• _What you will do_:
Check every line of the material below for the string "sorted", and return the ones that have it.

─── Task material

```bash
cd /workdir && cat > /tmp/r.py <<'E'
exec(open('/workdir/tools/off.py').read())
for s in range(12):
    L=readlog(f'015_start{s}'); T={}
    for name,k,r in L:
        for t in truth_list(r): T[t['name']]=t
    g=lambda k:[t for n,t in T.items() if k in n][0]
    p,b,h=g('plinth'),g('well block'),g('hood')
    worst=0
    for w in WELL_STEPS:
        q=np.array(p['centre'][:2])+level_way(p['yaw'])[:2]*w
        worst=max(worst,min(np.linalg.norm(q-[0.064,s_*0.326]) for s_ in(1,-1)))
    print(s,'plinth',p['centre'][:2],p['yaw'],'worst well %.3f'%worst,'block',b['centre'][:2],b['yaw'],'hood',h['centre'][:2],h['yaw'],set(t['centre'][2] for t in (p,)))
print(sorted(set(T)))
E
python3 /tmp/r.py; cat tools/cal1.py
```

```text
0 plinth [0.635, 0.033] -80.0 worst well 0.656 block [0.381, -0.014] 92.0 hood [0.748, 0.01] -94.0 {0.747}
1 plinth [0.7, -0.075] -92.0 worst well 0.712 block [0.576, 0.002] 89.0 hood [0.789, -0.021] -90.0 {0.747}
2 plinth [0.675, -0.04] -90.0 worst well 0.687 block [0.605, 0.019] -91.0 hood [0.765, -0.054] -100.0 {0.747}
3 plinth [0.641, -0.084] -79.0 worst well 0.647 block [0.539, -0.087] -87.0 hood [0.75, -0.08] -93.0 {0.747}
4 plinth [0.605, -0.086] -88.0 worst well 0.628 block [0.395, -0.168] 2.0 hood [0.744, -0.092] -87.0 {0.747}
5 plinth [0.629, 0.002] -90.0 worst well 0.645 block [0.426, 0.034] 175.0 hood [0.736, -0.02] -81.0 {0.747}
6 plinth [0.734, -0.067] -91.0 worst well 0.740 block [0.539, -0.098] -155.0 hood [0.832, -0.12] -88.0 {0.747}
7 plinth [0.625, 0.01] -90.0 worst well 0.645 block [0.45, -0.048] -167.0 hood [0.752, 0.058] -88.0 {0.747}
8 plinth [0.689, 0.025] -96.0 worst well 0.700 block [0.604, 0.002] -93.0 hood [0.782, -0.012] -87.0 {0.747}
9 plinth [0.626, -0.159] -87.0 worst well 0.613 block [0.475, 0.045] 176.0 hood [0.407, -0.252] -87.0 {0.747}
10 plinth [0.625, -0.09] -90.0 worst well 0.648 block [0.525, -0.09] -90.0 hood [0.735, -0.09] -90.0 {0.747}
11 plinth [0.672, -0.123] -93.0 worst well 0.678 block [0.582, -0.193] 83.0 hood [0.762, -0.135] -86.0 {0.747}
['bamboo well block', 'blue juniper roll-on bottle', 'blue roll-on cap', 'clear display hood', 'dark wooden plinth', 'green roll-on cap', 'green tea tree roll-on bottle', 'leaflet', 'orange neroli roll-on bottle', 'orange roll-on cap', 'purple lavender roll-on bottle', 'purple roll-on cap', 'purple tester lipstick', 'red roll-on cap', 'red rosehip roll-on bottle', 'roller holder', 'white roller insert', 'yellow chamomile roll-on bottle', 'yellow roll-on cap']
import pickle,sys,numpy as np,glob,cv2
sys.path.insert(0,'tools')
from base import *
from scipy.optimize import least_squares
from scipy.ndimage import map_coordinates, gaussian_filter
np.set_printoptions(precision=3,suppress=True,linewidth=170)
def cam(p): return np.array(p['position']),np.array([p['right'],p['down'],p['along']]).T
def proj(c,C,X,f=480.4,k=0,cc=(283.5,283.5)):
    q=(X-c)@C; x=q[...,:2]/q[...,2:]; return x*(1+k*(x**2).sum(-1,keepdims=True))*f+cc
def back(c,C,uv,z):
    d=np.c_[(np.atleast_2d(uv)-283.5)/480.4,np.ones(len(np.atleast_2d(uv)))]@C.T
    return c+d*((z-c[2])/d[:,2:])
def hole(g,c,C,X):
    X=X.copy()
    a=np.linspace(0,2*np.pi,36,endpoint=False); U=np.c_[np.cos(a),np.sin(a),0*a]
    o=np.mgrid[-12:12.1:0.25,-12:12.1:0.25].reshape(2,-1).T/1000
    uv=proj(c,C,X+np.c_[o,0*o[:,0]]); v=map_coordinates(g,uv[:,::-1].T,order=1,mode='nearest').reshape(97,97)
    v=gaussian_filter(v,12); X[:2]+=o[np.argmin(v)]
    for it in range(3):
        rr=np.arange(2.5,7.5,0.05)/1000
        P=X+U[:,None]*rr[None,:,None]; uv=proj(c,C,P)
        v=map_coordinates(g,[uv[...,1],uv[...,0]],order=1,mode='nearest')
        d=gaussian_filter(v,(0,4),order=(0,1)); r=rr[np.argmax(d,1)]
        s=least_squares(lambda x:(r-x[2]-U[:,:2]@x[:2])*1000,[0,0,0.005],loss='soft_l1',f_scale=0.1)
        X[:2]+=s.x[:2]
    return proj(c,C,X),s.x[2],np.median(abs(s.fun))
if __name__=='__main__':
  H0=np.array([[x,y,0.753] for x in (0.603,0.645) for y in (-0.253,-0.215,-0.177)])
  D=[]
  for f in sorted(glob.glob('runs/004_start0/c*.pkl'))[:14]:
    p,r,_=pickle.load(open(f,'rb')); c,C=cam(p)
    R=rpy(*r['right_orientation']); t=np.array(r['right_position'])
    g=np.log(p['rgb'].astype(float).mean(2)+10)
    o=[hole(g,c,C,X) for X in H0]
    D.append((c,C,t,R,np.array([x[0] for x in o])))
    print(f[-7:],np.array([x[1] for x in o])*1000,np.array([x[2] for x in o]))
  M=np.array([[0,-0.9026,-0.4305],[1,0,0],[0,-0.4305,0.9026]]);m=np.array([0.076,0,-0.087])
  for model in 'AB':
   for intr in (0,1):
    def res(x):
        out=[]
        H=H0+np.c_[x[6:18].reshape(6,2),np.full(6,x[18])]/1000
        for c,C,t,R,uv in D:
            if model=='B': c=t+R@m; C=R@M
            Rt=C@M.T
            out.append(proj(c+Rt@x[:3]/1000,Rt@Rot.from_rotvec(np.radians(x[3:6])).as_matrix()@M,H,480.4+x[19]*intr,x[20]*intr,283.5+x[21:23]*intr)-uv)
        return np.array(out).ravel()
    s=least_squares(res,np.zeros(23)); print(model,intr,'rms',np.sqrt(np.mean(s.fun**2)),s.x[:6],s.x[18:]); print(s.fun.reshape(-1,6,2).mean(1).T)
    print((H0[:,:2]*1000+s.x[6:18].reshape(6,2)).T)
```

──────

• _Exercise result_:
print(sorted(set(T)))
  for f in sorted(glob.glob('runs/004_start0/c*.pkl'))[:14]:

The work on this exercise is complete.